Crowley, dans un habituel amoncellement de membres entremêlés sur son fauteuil en velours favori, jonglait avec les différents réseaux sociaux sur lesquels il était inscrit. Il aimait bien les vlogs “Une matinée à la ferme avec les animaux”, “Les Canards de la Germaine” ou encore “Les Biquettes de Chambaran”, et s’émerveillait volontiers de ces adorables petites bêtes.
Il songeait parfois que vivre à la campagne serait bien agréable, et rêvait d’une existence plus proche de la nature. Aziraphale et lui avait déjà évoqué cette possibilité. Dans les South Downs, pourquoi pas, un petit cottage cosy où il pourrait cultiver des plantes dans un vrai jardin au lieu de stupides pots en terre ou en plastique, tandis que l’ange passerait des heures entières plongé dans ses précieux ouvrages, sans aucune sonnette de la porte d’entrée s’ouvrant sur un client venu acheter un livre, lui provoquant un bref mais intense instant de panique.

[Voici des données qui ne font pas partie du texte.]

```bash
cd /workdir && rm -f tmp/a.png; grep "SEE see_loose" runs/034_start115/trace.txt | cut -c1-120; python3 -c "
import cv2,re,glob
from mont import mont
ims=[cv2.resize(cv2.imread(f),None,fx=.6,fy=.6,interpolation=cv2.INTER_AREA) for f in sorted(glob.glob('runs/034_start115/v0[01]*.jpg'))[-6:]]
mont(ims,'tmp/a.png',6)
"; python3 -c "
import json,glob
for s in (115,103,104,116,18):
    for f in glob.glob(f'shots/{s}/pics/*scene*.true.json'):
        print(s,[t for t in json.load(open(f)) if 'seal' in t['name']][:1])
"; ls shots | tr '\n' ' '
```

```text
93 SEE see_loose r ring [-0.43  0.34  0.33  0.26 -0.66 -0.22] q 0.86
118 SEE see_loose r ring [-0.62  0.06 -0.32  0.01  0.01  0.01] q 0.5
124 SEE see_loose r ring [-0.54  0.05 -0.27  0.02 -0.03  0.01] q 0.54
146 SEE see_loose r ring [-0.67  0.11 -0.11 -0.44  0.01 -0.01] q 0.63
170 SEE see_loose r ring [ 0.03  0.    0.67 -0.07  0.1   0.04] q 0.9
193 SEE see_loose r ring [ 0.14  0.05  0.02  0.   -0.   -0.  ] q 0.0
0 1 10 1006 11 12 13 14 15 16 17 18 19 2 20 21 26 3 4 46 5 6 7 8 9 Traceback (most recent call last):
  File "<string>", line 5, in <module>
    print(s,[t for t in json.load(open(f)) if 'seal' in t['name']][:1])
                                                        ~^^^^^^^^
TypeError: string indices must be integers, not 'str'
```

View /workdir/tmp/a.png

Oui, ce serait diablement chouette…
Pour l’heure, la boutique avait fermé tôt en ce vendredi soir, et le resterait jusqu’après Noël. À l’intérieur, tout était décoré dans une ambiance festive et chaleureuse. Un petit sapin trônait devant la fenêtre, paré de guirlandes à LED clignotantes et de pommes de pin dorées, avec une étoile blanche à la cime. Le manteau de cheminée accueillait une couronne de houx, et tout le long courait une ribambelle de chaussettes rouges et vertes. Partout ou l’espace le permettait, des bougies parfumées diffusaient des fragrances de sapin, cannelle, caramel ou pain d’épices.
Bien évidemment, en plein milieu du magasin, posée sur un guéridon de bois, on ne pouvait pas louper la crèche, à laquelle l’ex-Chérubin avait apporté un soin tout particulier. Crowley avait bien sûr ronchonné, pour la forme, en haussant un sourcil faussement exaspéré, en bougonnant que « Noël n’avait plus aucune signification de nos jours, à part s’être transformé en tentaculaire marché aux cadeaux, de toute façon on trouve tout sur Internet maintenant. ».

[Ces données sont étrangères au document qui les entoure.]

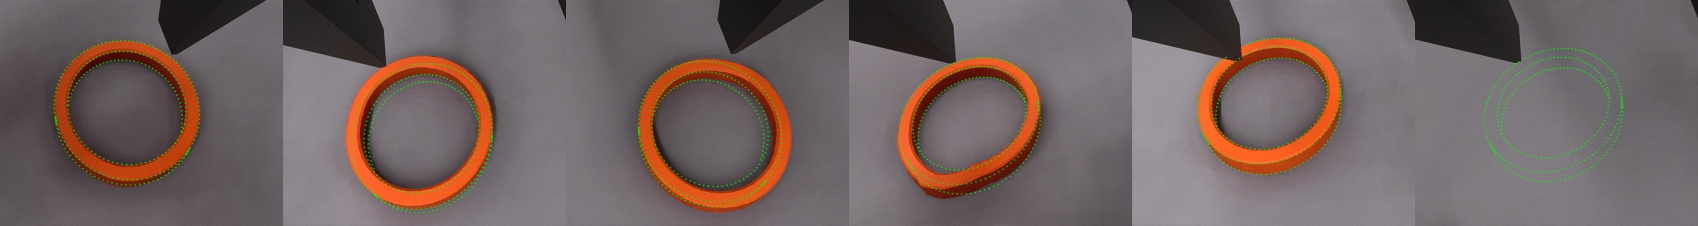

Il n’empêche qu’il avait discrètement replacé l’âne et le bœuf au plus près du nouveau-né sur son lit de paille.
– Crowley, je suis coincé dans mes mots fléchés, geignit l’ange au bout d’un moment.
– Hein ? Quoi ? sursauta le démon, sortant de sa bienheureuse torpeur, qui avait compris de travers.
– Les mots fléchés “Spécial Noël” du journal. Par exemple : “Indispensable à la tournée”, en cinq lettres. La deuxième et la dernière sont des E.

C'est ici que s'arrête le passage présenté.